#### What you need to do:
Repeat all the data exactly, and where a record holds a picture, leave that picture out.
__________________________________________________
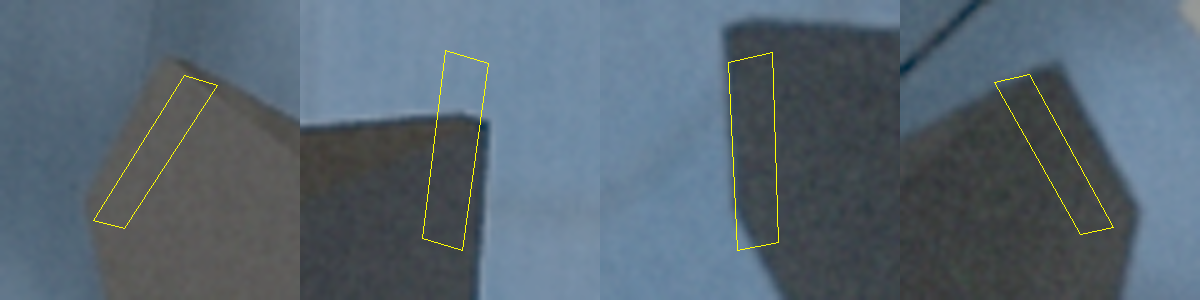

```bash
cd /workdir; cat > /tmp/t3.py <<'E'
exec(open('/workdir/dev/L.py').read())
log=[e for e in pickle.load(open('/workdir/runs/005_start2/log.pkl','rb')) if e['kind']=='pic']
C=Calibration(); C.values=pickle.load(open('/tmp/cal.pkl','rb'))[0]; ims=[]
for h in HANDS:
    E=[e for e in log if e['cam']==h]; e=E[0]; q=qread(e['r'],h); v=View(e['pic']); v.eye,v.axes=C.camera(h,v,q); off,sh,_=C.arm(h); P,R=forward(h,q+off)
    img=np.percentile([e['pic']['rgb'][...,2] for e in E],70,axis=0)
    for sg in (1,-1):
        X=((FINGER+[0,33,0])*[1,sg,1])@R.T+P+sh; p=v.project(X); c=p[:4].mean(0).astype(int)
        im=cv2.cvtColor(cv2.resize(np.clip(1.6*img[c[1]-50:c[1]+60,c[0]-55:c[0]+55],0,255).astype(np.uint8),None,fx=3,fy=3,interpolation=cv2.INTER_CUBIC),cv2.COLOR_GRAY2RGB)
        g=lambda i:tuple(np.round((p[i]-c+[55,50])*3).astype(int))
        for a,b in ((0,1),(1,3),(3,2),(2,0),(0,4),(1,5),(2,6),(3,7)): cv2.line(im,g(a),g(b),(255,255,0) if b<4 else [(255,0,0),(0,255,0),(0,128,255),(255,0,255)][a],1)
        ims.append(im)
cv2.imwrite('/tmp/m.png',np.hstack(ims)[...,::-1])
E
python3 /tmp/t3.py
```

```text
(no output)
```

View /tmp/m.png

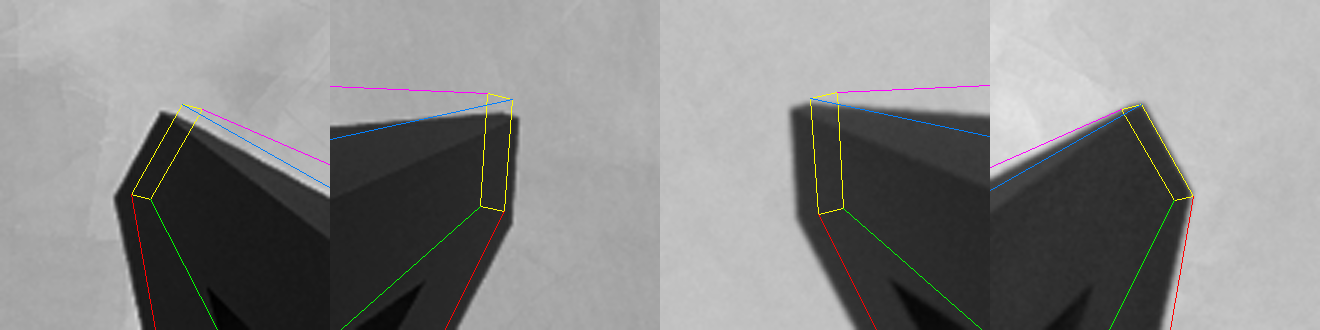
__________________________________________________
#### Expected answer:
```bash
cd /workdir; cat > /tmp/t3.py <<'E'
exec(open('/workdir/dev/L.py').read())
log=[e for e in pickle.load(open('/workdir/runs/005_start2/log.pkl','rb')) if e['kind']=='pic']
C=Calibration(); C.values=pickle.load(open('/tmp/cal.pkl','rb'))[0]; ims=[]
for h in HANDS:
    E=[e for e in log if e['cam']==h]; e=E[0]; q=qread(e['r'],h); v=View(e['pic']); v.eye,v.axes=C.camera(h,v,q); off,sh,_=C.arm(h); P,R=forward(h,q+off)
    img=np.percentile([e['pic']['rgb'][...,2] for e in E],70,axis=0)
    for sg in (1,-1):
        X=((FINGER+[0,33,0])*[1,sg,1])@R.T+P+sh; p=v.project(X); c=p[:4].mean(0).astype(int)
        im=cv2.cvtColor(cv2.resize(np.clip(1.6*img[c[1]-50:c[1]+60,c[0]-55:c[0]+55],0,255).astype(np.uint8),None,fx=3,fy=3,interpolation=cv2.INTER_CUBIC),cv2.COLOR_GRAY2RGB)
        g=lambda i:tuple(np.round((p[i]-c+[55,50])*3).astype(int))
        for a,b in ((0,1),(1,3),(3,2),(2,0),(0,4),(1,5),(2,6),(3,7)): cv2.line(im,g(a),g(b),(255,255,0) if b<4 else [(255,0,0),(0,255,0),(0,128,255),(255,0,255)][a],1)
        ims.append(im)
cv2.imwrite('/tmp/m.png',np.hstack(ims)[...,::-1])
E
python3 /tmp/t3.py
```

```text
(no output)
```

View /tmp/m.png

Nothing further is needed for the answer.